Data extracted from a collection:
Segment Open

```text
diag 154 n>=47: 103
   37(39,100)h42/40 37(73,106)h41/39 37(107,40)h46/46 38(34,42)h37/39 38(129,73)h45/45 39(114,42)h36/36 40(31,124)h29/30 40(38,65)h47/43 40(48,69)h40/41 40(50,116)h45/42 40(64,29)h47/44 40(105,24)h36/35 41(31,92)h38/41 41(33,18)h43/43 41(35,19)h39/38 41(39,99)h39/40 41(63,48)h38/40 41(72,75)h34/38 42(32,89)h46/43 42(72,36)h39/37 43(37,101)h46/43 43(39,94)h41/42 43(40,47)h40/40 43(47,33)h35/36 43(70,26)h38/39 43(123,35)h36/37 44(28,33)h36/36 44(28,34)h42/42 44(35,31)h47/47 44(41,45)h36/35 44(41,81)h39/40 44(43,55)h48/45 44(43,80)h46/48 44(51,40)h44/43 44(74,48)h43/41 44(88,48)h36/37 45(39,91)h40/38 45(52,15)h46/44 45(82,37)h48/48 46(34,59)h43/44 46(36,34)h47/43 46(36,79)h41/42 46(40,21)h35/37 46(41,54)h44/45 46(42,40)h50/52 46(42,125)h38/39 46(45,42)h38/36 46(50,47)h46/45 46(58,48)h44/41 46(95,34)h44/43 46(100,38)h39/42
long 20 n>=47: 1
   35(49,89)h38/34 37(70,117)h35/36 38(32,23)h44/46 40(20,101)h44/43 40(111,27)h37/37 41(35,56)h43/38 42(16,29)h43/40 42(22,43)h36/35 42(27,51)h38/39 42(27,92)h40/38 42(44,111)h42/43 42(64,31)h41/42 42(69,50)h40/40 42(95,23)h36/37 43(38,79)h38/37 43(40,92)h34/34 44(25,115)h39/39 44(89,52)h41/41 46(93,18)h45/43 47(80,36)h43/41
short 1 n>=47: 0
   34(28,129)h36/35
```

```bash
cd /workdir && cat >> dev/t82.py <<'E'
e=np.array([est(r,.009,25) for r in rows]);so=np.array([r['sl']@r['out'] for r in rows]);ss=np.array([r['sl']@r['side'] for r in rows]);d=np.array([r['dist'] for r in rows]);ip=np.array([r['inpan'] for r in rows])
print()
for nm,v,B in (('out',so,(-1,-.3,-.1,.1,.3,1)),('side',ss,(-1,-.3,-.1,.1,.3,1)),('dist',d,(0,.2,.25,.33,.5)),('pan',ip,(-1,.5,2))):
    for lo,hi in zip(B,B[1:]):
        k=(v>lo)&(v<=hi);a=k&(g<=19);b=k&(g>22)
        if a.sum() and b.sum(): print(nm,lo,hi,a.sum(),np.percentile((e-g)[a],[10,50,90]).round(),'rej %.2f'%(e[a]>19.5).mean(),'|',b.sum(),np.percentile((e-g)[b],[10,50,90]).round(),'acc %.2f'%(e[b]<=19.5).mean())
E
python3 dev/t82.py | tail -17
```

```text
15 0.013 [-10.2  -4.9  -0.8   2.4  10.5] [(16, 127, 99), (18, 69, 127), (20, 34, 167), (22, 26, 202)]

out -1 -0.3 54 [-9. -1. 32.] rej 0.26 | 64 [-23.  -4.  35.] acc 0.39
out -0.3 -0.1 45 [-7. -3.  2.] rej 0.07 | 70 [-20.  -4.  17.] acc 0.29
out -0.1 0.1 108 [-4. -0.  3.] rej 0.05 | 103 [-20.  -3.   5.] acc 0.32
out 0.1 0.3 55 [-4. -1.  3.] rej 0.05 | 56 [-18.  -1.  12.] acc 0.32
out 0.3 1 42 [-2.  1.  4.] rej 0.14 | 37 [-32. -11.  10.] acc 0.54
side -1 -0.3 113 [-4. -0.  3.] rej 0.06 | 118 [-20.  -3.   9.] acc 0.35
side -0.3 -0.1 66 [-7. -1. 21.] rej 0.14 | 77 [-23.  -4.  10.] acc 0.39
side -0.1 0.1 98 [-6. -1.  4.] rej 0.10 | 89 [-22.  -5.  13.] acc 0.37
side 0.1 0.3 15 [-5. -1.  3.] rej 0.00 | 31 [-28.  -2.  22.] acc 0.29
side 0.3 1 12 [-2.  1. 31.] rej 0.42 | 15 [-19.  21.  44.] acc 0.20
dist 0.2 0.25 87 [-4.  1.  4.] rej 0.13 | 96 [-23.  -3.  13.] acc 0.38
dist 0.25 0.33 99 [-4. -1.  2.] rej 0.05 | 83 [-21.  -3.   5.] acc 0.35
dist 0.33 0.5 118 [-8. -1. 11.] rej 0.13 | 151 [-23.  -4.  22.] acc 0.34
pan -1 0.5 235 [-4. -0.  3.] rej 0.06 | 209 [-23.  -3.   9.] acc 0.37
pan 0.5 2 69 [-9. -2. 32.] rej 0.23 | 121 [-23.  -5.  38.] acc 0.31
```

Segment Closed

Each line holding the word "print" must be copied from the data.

print()
        if a.sum() and b.sum(): print(nm,lo,hi,a.sum(),np.percentile((e-g)[a],[10,50,90]).round(),'rej %.2f'%(e[a]>19.5).mean(),'|',b.sum(),np.percentile((e-g)[b],[10,50,90]).round(),'acc %.2f'%(e[b]<=19.5).mean())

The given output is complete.